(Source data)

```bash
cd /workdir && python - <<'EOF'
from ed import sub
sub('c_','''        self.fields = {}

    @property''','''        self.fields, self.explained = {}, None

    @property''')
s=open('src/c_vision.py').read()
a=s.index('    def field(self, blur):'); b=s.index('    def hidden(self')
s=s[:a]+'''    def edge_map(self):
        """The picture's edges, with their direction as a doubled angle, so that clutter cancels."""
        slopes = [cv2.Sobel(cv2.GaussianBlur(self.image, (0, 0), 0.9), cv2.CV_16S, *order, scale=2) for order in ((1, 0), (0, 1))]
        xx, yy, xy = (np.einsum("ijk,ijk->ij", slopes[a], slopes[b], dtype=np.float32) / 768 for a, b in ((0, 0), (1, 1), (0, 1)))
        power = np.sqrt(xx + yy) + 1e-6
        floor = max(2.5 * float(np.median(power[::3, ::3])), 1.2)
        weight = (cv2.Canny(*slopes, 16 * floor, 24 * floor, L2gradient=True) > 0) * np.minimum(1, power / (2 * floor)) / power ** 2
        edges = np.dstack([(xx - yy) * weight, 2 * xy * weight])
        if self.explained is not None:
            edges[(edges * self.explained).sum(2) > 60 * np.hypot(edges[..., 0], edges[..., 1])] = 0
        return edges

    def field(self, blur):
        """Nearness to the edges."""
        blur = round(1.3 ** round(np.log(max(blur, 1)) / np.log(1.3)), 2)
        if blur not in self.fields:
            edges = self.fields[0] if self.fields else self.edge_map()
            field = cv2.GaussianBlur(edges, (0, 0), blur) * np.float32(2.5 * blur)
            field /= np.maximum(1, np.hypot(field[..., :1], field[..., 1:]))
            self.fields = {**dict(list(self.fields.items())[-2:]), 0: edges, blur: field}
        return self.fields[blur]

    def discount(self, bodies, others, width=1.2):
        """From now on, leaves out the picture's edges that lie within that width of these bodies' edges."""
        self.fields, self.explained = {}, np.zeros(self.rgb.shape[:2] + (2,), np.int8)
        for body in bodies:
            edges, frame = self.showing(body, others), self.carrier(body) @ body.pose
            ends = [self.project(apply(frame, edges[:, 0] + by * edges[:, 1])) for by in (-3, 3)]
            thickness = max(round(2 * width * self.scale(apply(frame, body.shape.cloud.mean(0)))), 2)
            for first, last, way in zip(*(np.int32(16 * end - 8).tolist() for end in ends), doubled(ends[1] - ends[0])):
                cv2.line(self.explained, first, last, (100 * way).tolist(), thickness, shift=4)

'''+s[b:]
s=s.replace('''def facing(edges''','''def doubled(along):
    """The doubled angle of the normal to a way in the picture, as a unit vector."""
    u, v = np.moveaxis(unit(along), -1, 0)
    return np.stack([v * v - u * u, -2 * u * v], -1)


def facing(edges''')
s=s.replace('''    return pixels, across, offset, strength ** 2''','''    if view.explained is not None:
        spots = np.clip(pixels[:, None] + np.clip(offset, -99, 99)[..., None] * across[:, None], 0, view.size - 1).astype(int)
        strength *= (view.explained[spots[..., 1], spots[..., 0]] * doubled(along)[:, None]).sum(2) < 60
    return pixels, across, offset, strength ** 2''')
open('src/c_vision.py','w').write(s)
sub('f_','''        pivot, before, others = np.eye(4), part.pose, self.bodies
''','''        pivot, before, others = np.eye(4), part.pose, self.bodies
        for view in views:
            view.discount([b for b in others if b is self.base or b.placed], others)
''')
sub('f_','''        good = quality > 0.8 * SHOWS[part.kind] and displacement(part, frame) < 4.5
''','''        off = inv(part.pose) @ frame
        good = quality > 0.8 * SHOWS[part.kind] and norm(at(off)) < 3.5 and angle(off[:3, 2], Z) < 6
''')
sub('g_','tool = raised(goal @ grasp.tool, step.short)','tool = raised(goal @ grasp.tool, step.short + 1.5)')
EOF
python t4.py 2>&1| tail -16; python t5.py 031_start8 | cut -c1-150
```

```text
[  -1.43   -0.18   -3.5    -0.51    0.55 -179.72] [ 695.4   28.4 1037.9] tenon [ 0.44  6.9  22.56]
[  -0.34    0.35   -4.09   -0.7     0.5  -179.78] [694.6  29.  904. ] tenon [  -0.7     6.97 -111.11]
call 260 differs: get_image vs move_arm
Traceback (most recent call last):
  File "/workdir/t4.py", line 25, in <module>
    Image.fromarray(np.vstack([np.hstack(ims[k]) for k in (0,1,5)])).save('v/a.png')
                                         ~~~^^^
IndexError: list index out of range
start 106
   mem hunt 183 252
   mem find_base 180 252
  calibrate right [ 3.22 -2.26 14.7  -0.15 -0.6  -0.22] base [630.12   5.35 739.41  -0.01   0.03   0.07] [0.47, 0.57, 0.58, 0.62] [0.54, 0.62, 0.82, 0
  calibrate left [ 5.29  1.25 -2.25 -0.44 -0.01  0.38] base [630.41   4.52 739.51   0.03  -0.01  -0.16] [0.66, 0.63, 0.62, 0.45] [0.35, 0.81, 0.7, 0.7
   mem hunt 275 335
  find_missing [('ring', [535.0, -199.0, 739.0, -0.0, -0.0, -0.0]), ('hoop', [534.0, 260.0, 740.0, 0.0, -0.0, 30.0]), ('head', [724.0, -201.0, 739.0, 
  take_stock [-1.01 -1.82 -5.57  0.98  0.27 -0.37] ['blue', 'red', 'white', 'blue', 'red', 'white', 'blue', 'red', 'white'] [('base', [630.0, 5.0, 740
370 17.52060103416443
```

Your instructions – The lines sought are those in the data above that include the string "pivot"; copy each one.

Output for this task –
sub('f_','''        pivot, before, others = np.eye(4), part.pose, self.bodies
''','''        pivot, before, others = np.eye(4), part.pose, self.bodies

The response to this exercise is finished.